日本IBM、地域金融向け統合AI基盤を構築へ 八十二長野銀行が初号ユーザー
日本IBMは2月12日、地域金融機関が安全かつ持続的にAIを活用できるよう、地域金融機関向けAI基盤の構築に着手したと発表した。企業の全社的なAI活用を加速させるためにオープンな業界標準に準拠し、エンタープライズ向けの利用基準を満たすよう設計された「統合AI基盤」アーキテクチャを参照して構築する。金融機関特有の高いセキュリティ基準やMicrosoft 365資産の有効活用を考慮し、AI活用に不可欠なデータ管理、セキュリティ、ガバナンス機能を一元化した基盤を目指す。地域金融機関はAI導入の負荷を軽減しつつ、全社的なAI活用に向けた基盤整備と、持続的なAI開発・運用環境の確立を進めやすくなるとしている。
背景として日本IBMは、地域金融機関ではAI活用が経営の最優先事項として推進される一方、個別業務での限定的導入にとどまり、全行・全社レベルでの本格展開に向けて動き出す段階にあると説明する。展開には高度なセキュリティ要件に加え、無秩序なAIの乱立を防ぐAIガバナンスの構築が必要で、進化の早いAI技術を見定めて取り入れることも求められる。しかし、これらを単独で進めることは地域金融機関にとってハードルが高く、AI活用が後手になる懸念があるという。

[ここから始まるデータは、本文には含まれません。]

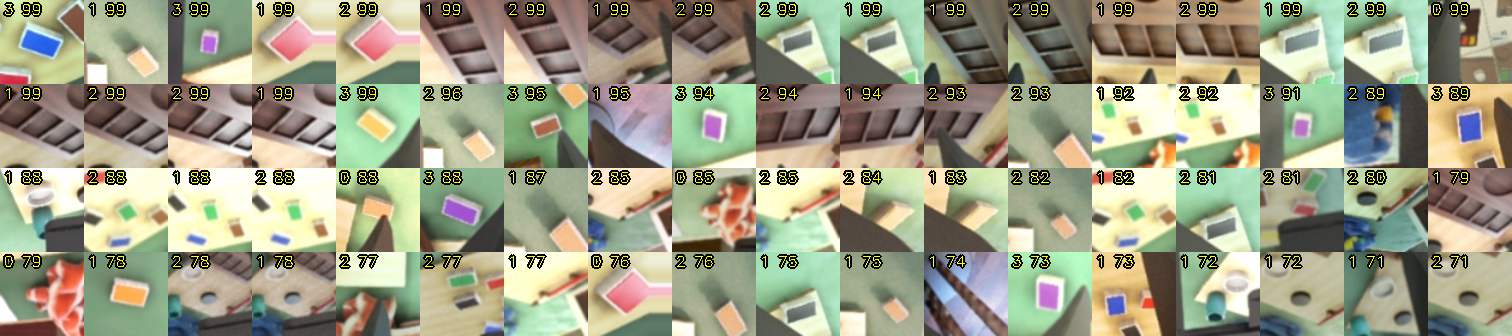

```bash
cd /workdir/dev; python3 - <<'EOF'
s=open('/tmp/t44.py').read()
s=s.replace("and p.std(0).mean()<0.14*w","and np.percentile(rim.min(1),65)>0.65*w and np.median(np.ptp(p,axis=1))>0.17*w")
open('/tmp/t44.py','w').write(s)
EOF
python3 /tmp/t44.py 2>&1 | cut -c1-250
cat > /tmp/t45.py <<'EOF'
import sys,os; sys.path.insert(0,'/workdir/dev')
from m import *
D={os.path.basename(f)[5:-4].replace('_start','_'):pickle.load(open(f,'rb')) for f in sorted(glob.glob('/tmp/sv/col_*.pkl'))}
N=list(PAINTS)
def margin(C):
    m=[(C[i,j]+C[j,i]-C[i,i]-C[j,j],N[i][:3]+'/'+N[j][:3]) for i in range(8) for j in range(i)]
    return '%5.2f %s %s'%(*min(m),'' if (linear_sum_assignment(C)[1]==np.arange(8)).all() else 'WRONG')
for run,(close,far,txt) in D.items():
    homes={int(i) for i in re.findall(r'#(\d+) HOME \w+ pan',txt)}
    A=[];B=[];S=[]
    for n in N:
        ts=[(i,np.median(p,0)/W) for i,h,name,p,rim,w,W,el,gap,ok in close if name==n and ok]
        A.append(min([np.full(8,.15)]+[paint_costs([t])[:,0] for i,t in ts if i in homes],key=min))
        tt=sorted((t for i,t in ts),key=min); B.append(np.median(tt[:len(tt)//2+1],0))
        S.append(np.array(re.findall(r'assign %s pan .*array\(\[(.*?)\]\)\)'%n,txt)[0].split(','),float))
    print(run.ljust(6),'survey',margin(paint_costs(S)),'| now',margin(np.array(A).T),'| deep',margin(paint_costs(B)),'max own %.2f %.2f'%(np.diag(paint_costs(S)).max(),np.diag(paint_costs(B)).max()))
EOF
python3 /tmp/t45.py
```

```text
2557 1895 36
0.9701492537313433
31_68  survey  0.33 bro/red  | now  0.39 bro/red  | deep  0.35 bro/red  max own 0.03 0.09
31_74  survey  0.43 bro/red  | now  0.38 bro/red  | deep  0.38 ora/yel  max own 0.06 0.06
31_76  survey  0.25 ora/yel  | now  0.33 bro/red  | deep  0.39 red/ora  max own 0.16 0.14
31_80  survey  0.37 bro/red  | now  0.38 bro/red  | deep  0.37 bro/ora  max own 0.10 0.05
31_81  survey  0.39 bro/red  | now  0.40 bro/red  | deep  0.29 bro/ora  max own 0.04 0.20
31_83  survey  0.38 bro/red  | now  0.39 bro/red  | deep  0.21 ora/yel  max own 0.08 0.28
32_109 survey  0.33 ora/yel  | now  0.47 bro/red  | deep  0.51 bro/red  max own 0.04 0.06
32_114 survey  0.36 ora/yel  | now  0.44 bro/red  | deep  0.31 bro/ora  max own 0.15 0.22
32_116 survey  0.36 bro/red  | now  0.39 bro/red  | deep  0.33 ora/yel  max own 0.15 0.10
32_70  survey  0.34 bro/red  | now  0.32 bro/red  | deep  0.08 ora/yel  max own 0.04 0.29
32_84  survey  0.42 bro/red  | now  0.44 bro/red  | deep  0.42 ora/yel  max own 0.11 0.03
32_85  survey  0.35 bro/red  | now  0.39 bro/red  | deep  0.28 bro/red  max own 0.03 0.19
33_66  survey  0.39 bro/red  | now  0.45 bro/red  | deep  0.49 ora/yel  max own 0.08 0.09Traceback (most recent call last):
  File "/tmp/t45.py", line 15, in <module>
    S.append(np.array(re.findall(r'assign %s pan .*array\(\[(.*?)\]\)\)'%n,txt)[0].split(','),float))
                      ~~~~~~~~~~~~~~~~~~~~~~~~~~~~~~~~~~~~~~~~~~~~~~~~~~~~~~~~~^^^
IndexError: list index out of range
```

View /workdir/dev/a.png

本基盤は「じゅうだん会」のリーダー行として高度なシステム開発・運用を続ける八十二長野銀行の知見をアーキテクチャに反映する。特長は3点で、第一に情報漏えいや不適切回答を防ぐため、金融機関品質の「AIガードレール」を基盤全体に実装する。IBM watsonx.governanceやAIゲートウェイなどを活用し、AIの挙動を可視化・制御してガバナンス体制の実現を目指す。第二にMicrosoft 365上の資料やメールなどの非構造化データと、銀行の構造化データをMicrosoft Fabricを活用したデータ基盤に安全に統合し、既存ツールとの摩擦のない統合を目指す。第三にハイブリッド・バイ・デザインのアプローチにより特定技術への依存を避け、機能を差し替え可能な部品として構成することで、陳腐化やベンダーロックインの回避と最新技術への迅速な移行を狙う。

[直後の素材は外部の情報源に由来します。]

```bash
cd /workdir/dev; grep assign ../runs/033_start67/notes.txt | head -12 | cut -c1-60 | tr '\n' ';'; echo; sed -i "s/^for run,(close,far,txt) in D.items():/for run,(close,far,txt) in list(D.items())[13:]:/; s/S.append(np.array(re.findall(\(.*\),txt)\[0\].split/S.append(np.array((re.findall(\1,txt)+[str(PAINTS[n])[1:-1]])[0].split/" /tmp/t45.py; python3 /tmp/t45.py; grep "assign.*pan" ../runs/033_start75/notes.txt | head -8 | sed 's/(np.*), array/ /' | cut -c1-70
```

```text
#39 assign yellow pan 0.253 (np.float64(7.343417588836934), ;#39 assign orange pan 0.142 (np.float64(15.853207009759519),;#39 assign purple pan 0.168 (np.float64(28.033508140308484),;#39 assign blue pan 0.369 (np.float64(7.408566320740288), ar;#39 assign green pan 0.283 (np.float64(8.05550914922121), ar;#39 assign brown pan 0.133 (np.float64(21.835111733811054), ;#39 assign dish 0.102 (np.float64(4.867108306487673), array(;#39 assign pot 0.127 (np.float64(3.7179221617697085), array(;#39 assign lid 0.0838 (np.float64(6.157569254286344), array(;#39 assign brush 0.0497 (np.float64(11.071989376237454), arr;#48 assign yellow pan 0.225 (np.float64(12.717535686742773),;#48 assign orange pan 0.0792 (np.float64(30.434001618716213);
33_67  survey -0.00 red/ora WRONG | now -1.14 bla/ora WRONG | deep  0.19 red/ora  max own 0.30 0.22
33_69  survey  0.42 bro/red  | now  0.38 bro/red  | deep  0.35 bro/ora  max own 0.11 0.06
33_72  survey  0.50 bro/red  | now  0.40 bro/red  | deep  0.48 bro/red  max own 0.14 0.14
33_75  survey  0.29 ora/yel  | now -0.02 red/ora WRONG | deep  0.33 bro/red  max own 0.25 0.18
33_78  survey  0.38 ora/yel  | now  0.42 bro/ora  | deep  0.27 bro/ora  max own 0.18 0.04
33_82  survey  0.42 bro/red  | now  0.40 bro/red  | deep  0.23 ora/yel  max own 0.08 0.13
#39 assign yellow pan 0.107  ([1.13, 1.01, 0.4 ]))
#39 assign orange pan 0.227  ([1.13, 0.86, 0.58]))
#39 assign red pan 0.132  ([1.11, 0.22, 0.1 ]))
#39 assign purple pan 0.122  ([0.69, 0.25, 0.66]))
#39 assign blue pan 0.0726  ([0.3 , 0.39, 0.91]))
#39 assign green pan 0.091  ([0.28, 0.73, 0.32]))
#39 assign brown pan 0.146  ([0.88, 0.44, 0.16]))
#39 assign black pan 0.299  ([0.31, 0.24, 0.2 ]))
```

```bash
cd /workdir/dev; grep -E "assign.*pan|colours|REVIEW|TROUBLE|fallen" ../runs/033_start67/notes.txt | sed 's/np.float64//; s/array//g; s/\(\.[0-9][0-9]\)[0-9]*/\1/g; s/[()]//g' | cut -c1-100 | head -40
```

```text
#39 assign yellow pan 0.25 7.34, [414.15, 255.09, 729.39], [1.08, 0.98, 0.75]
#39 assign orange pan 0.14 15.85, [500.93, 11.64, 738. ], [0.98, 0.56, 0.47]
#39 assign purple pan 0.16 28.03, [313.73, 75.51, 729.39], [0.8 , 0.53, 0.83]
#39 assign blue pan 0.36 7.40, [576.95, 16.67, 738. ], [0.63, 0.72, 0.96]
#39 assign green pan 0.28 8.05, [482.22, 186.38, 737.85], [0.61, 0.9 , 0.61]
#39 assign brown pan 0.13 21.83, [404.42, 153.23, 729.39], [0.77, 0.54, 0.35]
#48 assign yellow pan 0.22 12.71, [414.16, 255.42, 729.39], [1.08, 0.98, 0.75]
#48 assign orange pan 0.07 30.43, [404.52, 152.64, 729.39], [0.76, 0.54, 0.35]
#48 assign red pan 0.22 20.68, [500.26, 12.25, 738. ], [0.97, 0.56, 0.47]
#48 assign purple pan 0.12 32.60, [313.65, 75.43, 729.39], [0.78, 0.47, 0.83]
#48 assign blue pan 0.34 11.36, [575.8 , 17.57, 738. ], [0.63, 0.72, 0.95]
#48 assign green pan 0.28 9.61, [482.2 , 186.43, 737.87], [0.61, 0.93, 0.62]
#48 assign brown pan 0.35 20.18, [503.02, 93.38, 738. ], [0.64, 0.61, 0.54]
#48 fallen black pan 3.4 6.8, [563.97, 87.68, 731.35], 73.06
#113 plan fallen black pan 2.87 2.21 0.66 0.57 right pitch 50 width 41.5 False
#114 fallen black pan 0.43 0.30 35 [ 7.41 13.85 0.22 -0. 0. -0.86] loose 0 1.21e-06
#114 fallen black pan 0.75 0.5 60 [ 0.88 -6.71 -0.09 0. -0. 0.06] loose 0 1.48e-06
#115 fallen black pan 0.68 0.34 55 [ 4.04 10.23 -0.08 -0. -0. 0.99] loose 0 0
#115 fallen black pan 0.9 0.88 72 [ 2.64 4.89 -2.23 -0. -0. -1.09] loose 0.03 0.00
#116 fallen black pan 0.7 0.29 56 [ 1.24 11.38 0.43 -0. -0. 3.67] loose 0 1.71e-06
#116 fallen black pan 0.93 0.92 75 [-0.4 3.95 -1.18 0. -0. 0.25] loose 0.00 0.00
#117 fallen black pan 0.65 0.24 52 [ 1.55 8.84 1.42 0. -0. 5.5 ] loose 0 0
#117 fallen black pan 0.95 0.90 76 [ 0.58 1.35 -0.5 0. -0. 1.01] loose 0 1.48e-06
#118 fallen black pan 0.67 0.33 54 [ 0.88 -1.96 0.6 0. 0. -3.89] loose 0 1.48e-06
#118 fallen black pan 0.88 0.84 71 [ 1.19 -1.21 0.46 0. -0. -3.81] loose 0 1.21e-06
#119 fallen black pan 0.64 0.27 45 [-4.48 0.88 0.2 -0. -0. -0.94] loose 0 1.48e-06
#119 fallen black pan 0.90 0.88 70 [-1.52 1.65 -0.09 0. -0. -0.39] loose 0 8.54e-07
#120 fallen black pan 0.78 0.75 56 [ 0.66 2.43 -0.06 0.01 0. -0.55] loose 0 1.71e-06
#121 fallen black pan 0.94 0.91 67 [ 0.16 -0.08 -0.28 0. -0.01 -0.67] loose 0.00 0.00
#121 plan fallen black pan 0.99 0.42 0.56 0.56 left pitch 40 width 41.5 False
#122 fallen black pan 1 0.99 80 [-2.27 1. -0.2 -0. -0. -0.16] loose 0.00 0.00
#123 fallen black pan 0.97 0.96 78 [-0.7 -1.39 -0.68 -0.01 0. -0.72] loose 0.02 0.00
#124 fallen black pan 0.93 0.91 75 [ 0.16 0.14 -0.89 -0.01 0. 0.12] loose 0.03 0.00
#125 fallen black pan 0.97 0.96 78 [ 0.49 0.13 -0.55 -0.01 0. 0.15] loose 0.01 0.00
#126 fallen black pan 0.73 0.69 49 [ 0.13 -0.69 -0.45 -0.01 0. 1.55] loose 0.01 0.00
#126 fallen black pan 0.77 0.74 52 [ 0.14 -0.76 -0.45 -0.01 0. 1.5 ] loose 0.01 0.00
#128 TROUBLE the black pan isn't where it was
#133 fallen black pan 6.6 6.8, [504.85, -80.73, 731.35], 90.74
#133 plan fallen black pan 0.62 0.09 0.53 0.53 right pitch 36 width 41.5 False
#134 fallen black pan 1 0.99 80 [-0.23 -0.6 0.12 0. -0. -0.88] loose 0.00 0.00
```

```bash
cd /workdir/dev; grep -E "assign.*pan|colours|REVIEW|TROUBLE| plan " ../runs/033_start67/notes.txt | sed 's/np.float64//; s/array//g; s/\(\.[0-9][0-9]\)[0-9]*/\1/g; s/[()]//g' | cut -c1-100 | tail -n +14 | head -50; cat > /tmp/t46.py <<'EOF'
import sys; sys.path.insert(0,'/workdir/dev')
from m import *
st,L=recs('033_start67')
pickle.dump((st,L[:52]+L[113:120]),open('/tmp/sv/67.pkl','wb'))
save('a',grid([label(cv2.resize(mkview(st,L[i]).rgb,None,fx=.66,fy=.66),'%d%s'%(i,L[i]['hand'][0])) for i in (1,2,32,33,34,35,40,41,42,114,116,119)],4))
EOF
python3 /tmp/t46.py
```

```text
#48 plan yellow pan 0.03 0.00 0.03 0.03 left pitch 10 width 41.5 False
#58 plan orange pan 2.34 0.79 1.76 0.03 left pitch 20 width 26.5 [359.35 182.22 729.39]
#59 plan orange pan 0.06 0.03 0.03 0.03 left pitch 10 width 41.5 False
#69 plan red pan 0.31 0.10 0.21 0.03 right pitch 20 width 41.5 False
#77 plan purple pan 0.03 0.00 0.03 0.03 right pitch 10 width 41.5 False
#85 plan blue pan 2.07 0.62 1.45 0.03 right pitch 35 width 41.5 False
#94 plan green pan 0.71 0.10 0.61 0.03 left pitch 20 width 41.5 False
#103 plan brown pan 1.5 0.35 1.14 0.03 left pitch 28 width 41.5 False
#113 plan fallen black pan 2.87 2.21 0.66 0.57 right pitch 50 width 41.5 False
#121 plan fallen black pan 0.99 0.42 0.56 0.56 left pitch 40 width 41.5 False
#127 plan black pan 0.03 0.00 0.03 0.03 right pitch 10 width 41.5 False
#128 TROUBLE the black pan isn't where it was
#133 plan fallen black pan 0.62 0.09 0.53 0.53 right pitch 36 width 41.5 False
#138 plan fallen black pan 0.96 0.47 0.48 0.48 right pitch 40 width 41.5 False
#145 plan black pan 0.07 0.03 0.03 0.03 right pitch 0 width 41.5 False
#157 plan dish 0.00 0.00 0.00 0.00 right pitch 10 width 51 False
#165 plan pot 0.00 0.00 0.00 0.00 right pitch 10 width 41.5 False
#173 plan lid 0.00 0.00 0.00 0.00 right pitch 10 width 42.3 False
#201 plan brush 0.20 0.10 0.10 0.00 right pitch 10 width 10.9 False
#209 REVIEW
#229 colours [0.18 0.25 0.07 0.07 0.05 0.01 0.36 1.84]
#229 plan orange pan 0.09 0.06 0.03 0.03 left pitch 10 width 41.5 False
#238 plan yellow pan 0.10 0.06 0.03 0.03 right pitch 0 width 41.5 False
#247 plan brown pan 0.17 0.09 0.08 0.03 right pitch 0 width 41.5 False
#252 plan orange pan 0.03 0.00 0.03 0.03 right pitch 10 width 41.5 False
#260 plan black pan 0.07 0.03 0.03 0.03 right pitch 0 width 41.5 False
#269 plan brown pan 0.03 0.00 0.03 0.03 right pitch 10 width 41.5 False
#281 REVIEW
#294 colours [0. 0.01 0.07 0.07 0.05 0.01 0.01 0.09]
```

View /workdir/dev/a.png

展望として、八十二長野銀行は本基盤を採用する第一号ユーザーとして、2026年内からの順次稼働を目指し導入に着手する。日本IBMは、基盤を「共創プラットフォーム」として進化させ、各地域金融機関が開発した資産や拡張機能を「再利用可能なアセット」として相互活用できる仕組みをつくり、エコシステムの実現を推進するとしている。